L’année 1934 est une année charnière dans la carrière de René Zuber qui fonde avec Maria Eisner et Pierre Boucher l’agence photographique Alliance Photo, agence coopérative qui sera le modèle de Magnum. Grâce à Alliance Photo, les photographies de René Zuber connaissent une très large diffusion dans la presse française et internationale. René Zuber assure aussi de nombreux reportages, notamment pour les magazines Vu, Voilà, Regards ou encore Match.
Parallèlement, il crée en 1934 avec son ami d’enfance, Roger Leenhardt, la société de production Les Films du Compas, spécialisée dans le film documentaire. René Zuber, tout en poursuivant activement son métier de photographe, mène alors une carrière de réalisateur : son premier film, En Crète sans les dieux (1934) sera suivit de L’Orient qui vient (1936), Fêtes de France, présenté dans le pavillon officiel de la France à l’Exposition internationale de New York (1939).
En 1937, il assure la décoration du pavillon du papier, arts graphiques et imprimerie de l’Exposition internationale des arts et techniques.
Pendant la deuxième Guerre mondiale, il réalise encore quelques films : Le Chant du feu (1942), Pescagel, 1943. En août 1944, ses photographies de la libération de Paris seront largement diffusées.

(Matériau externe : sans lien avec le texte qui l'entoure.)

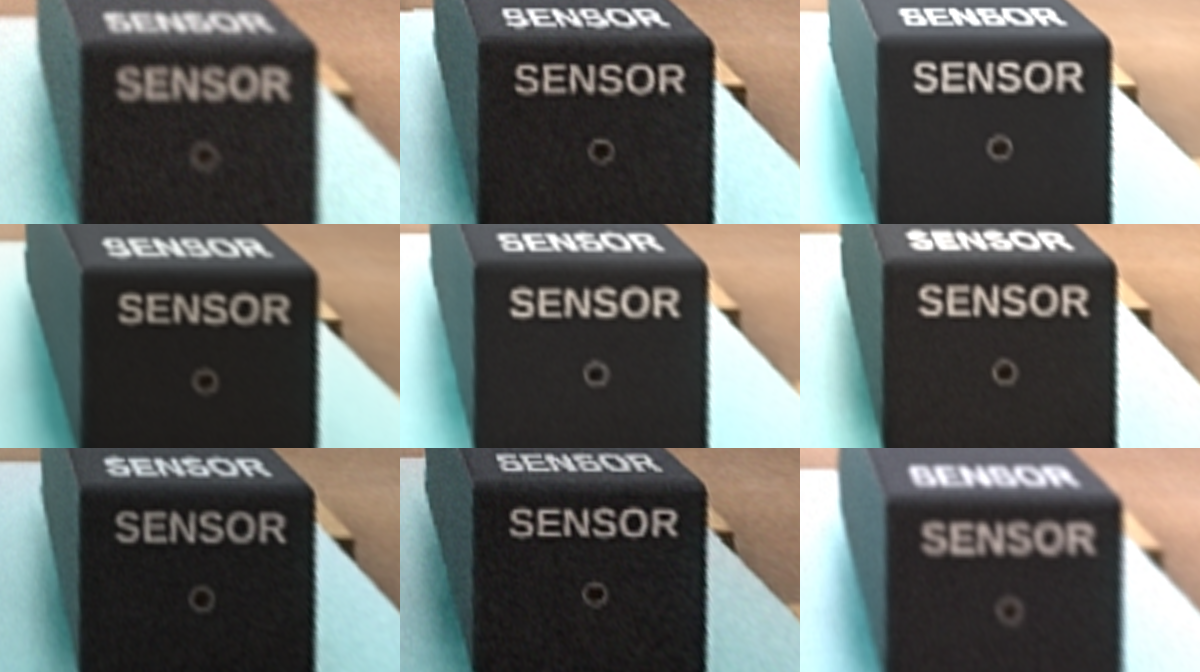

En 1946, René Zuber fonde les Éditions du Compas, publiant notamment La Mort et les statues, préfacé par Jean Cocteau et rassemblant des photographies de Pierre Jahan. Il poursuit aussi activement son travail de documentariste : La Norvège sans les vikings (1946), Les Hommes du Champagne (1949), La Course au pétrole (1950), Agadir (1953), La Route des Indes (1954), Le Grand œuvre. Panorama de l’industrie française (1956), Paris en France (1961), Sidérurgie (1964), Message de Montréal (1966) et enfin pour la télévision Les Peuls (1971), avec la collaboration d’Amadou Hampâté Ba.
“En 1943, René Zuber fait la rencontre décisive de G. I. Gurdjieff dont il sera un des proches disciples. En 1977 il publie un témoignage de cette expérience dans Qui êtes-vous Mr. Gurdjieff ? Après la mort de ce dernier le 29 octobre 1949, René Zuber sera chargé de publier et de diffuser son œuvre avec les Editions Janus. Entre 1952 et 1965, René Zuber réalisera une série de films sur Les danses sacrées ou Mouvements avec Jeanne de Salzmann qui poursuit alors l’enseignement de Gurdjieff.
René Zuber s’éteint le 12 juillet 1979 à Meudon, où il est enterré.